Il secondo caso è quello di un maschio diabetico di 62 anni che si è presentato con febbre, anoressia e ittero della durata di tre giorni. Era stato vaccinato con Covishield 16 giorni prima del suo ricovero. Nella sua precedente esperienza, due sono gli episodi notevoli di ittero nell’ultimo decennio che si erano risolti con cure casalinghe (con farmaci di uso comune). Al momento del ricovero, i suoi test di funzionalità epatica mostravano livelli elevati di bilirubina.

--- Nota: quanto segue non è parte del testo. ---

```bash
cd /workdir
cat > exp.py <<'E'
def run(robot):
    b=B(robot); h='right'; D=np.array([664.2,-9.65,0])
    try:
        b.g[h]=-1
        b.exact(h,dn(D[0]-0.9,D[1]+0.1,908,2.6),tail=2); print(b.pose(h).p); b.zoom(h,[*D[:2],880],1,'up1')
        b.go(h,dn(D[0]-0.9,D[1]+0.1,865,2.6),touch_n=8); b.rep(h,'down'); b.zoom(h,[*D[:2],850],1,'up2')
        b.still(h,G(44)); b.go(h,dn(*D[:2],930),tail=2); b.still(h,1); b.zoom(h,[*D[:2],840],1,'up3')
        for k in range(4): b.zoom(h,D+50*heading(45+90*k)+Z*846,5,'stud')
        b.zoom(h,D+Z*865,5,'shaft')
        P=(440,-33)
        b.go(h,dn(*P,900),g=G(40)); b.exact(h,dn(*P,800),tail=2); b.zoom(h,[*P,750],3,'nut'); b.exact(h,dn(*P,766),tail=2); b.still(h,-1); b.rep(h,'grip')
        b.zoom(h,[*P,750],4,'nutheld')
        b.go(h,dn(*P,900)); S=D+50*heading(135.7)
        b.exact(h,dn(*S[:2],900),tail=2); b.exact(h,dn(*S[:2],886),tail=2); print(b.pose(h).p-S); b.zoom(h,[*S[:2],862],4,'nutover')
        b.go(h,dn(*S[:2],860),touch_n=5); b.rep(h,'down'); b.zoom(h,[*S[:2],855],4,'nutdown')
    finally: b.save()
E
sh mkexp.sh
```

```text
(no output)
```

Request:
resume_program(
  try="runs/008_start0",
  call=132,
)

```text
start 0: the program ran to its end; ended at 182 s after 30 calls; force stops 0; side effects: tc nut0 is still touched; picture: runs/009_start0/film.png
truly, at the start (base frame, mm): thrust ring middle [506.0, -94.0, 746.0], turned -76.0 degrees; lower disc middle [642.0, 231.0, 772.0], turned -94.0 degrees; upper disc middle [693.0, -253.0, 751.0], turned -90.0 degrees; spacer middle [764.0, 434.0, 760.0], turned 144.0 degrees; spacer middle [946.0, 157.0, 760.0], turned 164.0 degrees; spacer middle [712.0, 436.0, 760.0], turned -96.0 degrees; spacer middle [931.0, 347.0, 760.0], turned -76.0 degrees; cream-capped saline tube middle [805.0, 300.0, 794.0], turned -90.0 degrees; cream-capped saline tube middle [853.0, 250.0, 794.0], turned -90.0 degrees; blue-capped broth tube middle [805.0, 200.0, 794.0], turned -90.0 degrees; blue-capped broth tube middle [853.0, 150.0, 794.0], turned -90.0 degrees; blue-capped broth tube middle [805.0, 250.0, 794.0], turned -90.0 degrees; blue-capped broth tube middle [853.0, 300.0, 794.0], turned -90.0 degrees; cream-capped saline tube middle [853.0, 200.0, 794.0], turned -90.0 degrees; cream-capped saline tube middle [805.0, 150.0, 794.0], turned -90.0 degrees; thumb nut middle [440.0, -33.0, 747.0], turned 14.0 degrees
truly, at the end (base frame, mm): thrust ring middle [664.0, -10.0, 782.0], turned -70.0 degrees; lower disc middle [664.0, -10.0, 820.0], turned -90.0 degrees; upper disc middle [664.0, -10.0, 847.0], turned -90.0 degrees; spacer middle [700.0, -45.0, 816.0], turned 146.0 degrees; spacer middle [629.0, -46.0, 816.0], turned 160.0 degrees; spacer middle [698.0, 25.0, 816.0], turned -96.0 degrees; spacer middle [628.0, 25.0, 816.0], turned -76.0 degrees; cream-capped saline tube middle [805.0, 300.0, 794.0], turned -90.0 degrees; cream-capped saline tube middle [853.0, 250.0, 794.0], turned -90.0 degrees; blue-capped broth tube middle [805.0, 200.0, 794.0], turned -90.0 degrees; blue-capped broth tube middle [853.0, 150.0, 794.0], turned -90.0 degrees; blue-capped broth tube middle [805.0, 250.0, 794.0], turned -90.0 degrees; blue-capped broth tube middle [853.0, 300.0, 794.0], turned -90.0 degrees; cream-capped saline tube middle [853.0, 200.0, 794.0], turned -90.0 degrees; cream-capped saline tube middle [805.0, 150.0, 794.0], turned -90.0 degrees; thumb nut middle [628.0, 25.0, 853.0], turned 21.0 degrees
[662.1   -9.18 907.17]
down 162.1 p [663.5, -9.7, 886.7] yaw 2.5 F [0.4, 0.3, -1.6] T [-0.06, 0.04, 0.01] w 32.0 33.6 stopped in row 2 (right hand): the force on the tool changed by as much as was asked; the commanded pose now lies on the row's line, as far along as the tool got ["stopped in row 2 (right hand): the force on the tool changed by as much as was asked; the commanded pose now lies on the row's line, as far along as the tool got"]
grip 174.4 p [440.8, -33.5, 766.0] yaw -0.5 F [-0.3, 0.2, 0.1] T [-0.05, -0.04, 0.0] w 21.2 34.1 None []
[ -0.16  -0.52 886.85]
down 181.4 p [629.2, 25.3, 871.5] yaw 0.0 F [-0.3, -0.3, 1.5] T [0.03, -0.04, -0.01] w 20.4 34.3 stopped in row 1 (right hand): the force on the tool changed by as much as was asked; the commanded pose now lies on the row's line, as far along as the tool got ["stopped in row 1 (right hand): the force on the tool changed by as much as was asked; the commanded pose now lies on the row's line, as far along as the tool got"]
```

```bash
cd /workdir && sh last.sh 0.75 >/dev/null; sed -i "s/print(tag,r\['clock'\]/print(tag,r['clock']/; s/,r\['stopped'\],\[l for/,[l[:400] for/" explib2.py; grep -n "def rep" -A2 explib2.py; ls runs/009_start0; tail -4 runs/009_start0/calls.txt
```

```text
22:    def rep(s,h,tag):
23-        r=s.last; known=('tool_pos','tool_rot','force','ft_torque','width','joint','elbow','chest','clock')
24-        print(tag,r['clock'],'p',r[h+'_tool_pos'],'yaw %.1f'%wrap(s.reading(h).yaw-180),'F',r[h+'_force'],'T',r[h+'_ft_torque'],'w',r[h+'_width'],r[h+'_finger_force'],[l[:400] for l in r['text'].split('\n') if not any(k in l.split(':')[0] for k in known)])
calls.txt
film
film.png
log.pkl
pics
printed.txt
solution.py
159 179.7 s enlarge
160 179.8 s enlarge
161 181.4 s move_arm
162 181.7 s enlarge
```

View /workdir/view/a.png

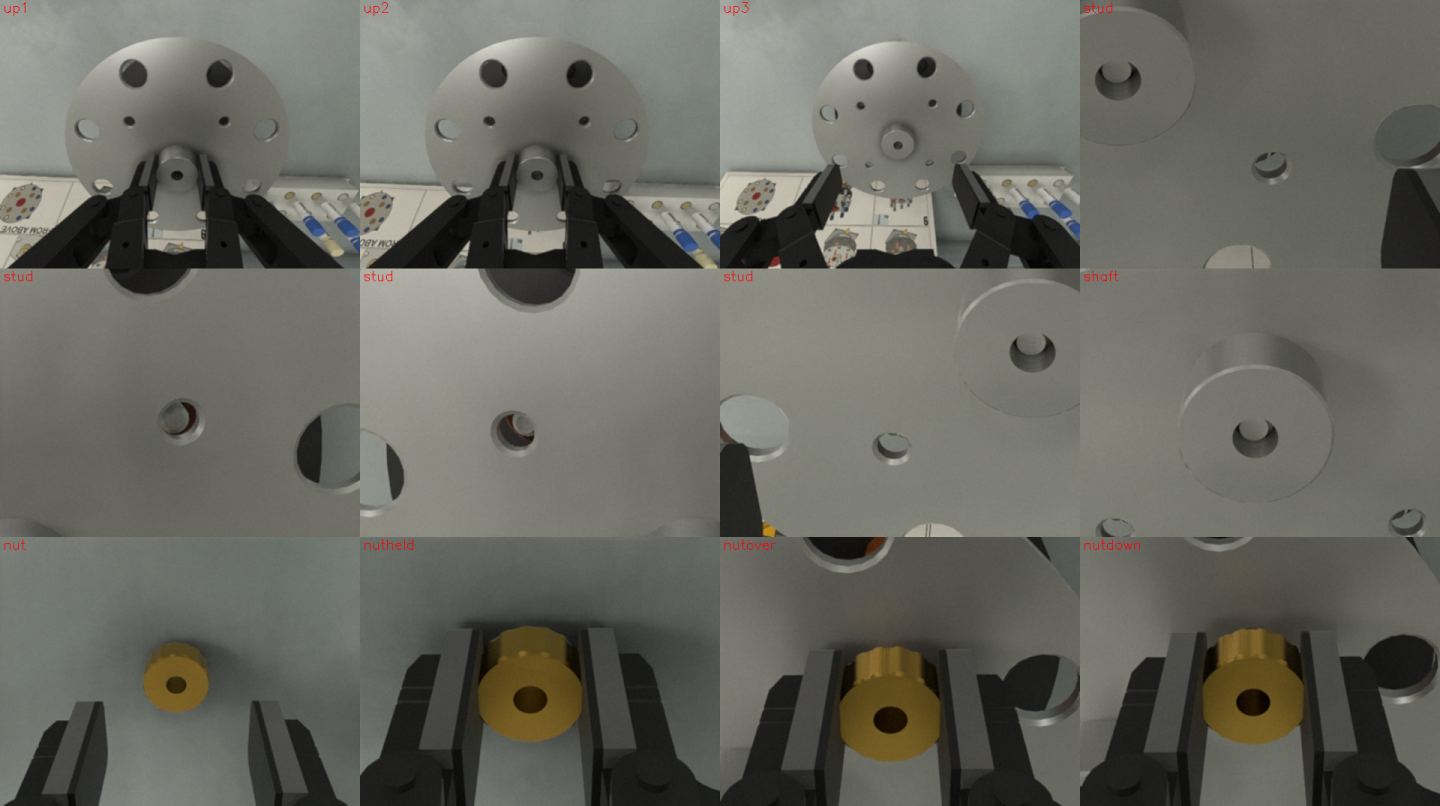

I suoi titoli anticorpali contro la proteina spike anti-SARSCoV2 erano elevati e il paziente ha sviluppato sensorio alterato nei giorni successivi. C’era proliferazione neo-colangiolare e infiammazione da lieve a moderata. Si è iniziato a somministrare steroidi, nonostante ci fosse solo un miglioramento transitorio nei suoi test di funzionalità epatica. Inoltre, ha subito 5 cicli di plasmaferesi terapeutici. Gli è stato offerto il trapianto di fegato. Tuttavia, a causa di vincoli socio-economici, il paziente e la sua famiglia hanno rifiutato l’offerta.

Dopo un prolungato corso di terapia di supporto, il paziente è morto tre settimane dopo il ricovero.

Lo studio ha rilevato che le reazioni autoimmuni dopo la vaccinazione sono rare e si verificano in meno dello 0,01% di tutti coloro che sono stati vaccinati. Tuttavia, potrebbe esserci una sottostima  di segnalazione poiché è probabile che la maggior parte dei casi sia lieve o asintomatica.

Queste reazioni sono dovute a un’intolleranza immunitaria ai propri antigeni combinata con un fallimento dei sistemi omeostatici intrinseci che impediscono una risposta immunitaria promiscua a questi antigeni.